Did the Claimant and/or Defendant suffer any loss, damage and injury?

[18]The loss and damage alleged by the parties in these proceedings, evidence-in-chief and cross-examination remain unchallenged and the successful party entitled to an award as pleaded. Save however, for the 1st Defendant’s counterclaim for loss of use for 90 days. There is no evidence that it takes 90 days to fix the vehicle. Delay related to the mechanics work load, or indecision of the Defendant is not to be wholly attributed to the Claimant. 30 days would have been a reasonable loss of use period. Both parties led supplemental evidence to reduce the value of the loss of the vehicle by their respective salvage values. Neither party led evidence of actual financial outlay between the accident and trial for the court to apply any interest to. ISSUE “(iv)” Is the first named Defendant, Gloria Joseph, vicariously liable for the negligence of the 2nd named Defendant?

[19]There is no dispute that Gloria Joseph is the owner of the vehicle driven by Gavin Matthew. She acknowledges the vehicle as her own in paragraph 2, 3, 5, 6 of her witness statement at pp 34 of the Trial Bundle and tacitly, in her evidence in cross-examination.

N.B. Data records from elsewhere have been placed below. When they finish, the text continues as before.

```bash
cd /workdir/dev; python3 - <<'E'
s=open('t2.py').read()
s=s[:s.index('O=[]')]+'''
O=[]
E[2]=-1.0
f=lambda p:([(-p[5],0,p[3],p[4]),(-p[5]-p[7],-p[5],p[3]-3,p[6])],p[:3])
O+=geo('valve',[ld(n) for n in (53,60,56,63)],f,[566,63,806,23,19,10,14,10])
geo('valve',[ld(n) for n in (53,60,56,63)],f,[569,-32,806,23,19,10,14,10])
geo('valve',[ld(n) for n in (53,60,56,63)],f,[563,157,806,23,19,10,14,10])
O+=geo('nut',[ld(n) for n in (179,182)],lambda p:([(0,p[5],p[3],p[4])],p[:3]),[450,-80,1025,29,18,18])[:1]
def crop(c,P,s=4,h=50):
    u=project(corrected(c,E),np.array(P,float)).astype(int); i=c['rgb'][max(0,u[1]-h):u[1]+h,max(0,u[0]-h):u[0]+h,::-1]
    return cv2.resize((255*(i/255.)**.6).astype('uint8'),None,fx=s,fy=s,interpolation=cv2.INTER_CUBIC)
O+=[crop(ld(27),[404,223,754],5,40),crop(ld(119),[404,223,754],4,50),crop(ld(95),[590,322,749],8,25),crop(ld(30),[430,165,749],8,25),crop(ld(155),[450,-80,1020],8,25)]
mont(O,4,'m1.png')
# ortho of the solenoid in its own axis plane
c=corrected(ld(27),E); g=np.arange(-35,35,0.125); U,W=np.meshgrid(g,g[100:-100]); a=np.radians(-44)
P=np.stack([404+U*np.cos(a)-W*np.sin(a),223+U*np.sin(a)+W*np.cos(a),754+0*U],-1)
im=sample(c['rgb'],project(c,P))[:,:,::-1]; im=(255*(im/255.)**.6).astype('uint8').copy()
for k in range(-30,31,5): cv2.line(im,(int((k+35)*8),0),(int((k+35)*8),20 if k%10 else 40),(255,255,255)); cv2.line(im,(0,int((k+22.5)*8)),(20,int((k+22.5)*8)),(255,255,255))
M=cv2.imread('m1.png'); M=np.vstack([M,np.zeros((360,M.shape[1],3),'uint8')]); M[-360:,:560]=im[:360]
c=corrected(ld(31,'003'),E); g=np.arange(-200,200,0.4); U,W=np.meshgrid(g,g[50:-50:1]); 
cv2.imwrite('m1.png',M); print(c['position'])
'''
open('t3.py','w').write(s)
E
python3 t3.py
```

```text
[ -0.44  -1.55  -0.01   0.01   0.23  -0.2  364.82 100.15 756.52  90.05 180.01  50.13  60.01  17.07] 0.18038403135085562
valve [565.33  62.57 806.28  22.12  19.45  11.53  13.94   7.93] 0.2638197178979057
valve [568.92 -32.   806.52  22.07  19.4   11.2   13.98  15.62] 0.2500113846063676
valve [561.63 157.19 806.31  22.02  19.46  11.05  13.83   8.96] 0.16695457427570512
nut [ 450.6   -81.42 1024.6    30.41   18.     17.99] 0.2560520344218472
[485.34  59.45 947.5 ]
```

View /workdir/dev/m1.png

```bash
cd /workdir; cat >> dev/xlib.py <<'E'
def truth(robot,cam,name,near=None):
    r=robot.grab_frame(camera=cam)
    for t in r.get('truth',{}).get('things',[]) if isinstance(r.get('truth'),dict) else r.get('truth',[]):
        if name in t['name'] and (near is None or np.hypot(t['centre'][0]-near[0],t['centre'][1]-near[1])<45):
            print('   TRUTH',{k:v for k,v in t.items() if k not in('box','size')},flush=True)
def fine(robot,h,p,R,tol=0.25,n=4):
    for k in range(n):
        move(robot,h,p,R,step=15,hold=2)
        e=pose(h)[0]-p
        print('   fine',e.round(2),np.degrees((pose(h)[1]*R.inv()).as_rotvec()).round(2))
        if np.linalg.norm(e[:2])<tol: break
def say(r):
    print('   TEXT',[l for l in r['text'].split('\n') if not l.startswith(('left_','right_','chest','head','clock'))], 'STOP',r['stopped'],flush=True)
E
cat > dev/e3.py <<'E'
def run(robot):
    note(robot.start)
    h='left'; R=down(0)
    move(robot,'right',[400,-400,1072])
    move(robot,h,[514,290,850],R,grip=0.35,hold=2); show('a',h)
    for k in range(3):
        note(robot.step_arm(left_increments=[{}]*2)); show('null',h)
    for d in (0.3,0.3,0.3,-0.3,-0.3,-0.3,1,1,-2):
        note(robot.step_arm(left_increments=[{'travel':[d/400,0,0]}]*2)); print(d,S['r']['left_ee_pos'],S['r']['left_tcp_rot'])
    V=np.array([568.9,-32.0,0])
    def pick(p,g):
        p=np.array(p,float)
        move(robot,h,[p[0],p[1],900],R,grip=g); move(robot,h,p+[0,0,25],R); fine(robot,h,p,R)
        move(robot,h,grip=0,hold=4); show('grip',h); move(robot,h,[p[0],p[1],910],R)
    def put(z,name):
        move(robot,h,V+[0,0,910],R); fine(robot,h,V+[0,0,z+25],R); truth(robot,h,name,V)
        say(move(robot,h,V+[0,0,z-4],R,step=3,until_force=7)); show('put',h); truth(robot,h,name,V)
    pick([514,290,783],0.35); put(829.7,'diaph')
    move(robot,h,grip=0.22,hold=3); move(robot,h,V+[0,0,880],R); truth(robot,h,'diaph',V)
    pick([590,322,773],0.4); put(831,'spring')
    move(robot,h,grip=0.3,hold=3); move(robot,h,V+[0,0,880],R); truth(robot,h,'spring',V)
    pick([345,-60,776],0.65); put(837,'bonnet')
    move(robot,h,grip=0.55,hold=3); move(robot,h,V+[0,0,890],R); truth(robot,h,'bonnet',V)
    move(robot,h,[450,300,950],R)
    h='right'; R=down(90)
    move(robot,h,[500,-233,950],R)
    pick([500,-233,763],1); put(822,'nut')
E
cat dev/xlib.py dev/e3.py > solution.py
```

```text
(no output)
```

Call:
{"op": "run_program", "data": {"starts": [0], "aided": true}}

[20]Gloria Joseph’s evidence is that: “on or about October 31, 2004, the Second Defendant was driving my said vehicle with my consent and approval’”. In amplification of her evidence at trial she said that she was a business woman. In cross-examination she said that: “I run a supermarket for 21 years. It is Gloria’s Supermarket”.

[21]Gavin Matthew gave evidence that he was a floor manager at Gloria’s Supermarket and that he had a passenger in the car with him, one Laurencia Joseph, a family friend, and that they were: “… going back down to the supermarket to collect something”.

[22]Neither Gloria Joseph nor Gavin Matthew gave sufficient evidence to establish for whose benefit the trip to the supermarket was. In the absence of evidence to the contrary, the facts give rise to the cogent presumption that Garvin was driving at least, in part, for some purpose of the 1st defendant. THE LAW - VICARIOUS LIABILITY

[23]Put shortly, generally a person will be vicariously liable only where the tortfeasor is that person’s servant acting in the course of his employment1.

[24]This principle extends liability upon an owner of a vehicle or ‘casual agents’ of the owner where the agent drives wholly or partly for the purposes of the business of the owner. Kodilinyne has described the ‘casual agents’ to include the owner’s wife, son, daughter, friend or even a stranger.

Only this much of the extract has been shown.